The Kimberley Process is an international system established in 2003 to make the diamond supply chain more transparent and prevent the trade of conflict gems sold by rebel militias or terrorist groups to finance conflicts.
Between 321 and 474 tonnes of artisanal gold is produced in Africa without being declared, which equates to about $24 billion to $35 billion, according to non-profit SwissAid.
At least 435 tonnes of gold were smuggled from the African continent in 2022, the organisation said in a report earlier this year.
The Ivory Coast aims to engage directly with companies purchasing this gold to form partnerships, encouraging them to set up refineries in the country.
This would allow for better control over the entire value chain of the precious metal, Mr Coulibaly said.
“We need to talk directly with these companies to find a way how we can do it properly because when people are smuggling gold, there’s going to be a lot of trouble and security issues,” Mr Coulibaly said.
“We have trouble in our region … terrorists are using these natural resources to finance war … so it’s very tricky.”
West Africa has struggled with the rise of several terrorist groups in recent years, including Jama’at Nusrat Al Islam wal Muslimin (Jnim), a group affiliated with Al Qaeda.

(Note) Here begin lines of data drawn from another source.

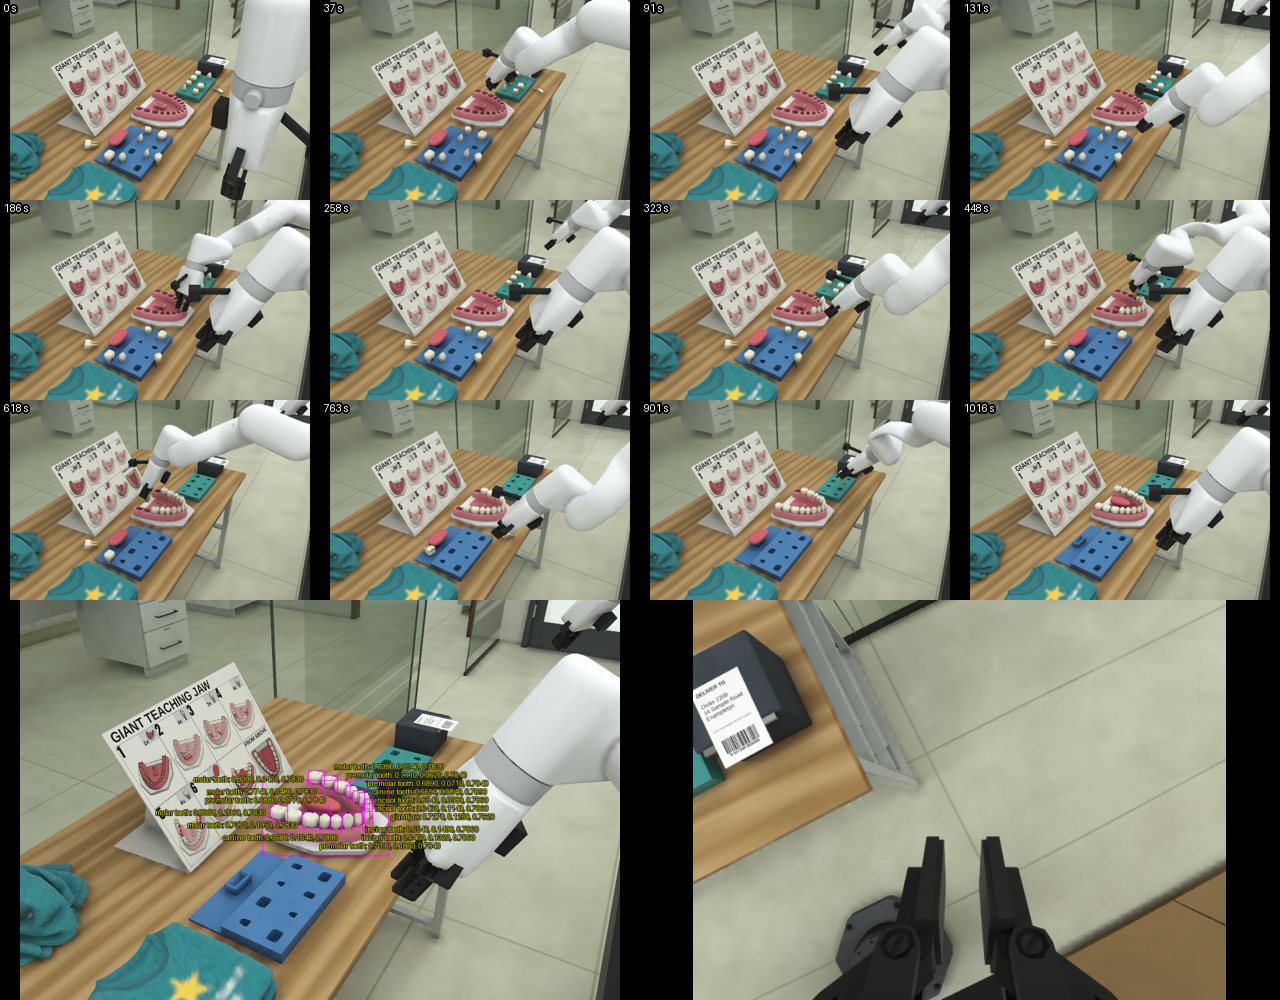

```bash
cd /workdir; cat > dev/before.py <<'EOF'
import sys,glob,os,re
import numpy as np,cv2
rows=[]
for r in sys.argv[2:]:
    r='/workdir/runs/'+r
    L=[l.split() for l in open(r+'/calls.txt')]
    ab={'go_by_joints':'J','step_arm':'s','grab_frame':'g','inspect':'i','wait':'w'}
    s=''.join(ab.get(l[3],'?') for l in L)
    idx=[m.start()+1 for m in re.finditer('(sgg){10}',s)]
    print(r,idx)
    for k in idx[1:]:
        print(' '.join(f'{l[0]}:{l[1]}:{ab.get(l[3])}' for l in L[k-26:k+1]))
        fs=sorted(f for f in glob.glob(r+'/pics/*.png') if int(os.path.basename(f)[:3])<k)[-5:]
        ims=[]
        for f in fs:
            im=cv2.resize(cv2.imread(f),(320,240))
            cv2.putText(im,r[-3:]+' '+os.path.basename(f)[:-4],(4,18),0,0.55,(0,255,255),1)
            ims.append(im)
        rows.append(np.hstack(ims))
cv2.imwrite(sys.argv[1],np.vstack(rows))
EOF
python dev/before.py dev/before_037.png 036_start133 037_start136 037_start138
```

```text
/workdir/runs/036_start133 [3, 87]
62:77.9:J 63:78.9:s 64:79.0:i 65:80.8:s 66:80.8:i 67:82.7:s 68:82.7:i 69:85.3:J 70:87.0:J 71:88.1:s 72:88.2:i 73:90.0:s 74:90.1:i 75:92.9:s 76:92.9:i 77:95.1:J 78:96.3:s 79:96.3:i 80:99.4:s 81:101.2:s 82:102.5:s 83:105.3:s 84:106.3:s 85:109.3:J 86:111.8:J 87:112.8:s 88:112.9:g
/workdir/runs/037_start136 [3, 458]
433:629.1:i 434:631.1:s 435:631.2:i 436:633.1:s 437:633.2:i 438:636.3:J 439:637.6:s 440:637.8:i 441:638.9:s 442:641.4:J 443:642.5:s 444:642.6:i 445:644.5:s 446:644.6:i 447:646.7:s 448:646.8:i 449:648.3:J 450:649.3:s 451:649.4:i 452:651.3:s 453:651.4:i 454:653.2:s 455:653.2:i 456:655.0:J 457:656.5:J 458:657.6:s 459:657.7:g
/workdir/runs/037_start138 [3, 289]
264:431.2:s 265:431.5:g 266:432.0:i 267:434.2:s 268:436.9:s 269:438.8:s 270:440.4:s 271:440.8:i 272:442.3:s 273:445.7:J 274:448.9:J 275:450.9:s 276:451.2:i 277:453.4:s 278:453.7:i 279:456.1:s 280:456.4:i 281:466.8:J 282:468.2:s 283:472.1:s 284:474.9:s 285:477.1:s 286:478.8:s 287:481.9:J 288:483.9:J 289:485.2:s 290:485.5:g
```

A complete halt to the illegal movement of gold from the Ivory Coast would provide a significant boost to government revenue.
About three times the Ivory Coast’s current gold production of 56 metric tonnes is being smuggled abroad, Mr Coulibaly said, citing a recent government study. “This means that we will triple our revenue.”
The African country exported gold worth $2.1 billion in 2022, making the metal its second-largest export behind cocoa beans at $3.3 billion, according to the Observatory of Economic Complexity.
"African states need to take steps to formalise artisanal and small-scale mining and reinforce border controls as the gold leaks are a very large part of the problem," said Andrea Zanon, chief executive of start-up investor WeEmpower Capital.
"Non-African states should also ramp up their regulations to publish the identity of the countries of origin and the countries of dispatch of imported gold, and to work with authorities to identify unethical, environmentally unscrupulous and illegal trade."
Mr Zanon said that any push towards more stringent trade controls should start at the production level with the introduction of sustainable practices.
"International financial institutions (IFIs) can expand their role in gold production to provide financial incentives and environmental best practice to push the sector towards more transparency and clean tech-savvy solutions," he said.
"Everybody wins if the international community comes together to support West African countries to formalise the sector's rules, building checks and balances."
In 2022, the London Bullion Market Association (LBMA) and the World Gold Council (WGC) announced the launch of the Gold Bar Integrity programme, which seeks to digitally monitor the movement of gold from mine to market.
The organisations launched a pilot project that would involve the use of blockchain technology to establish an "immutable" record of a gold bar's origin and history of ownership.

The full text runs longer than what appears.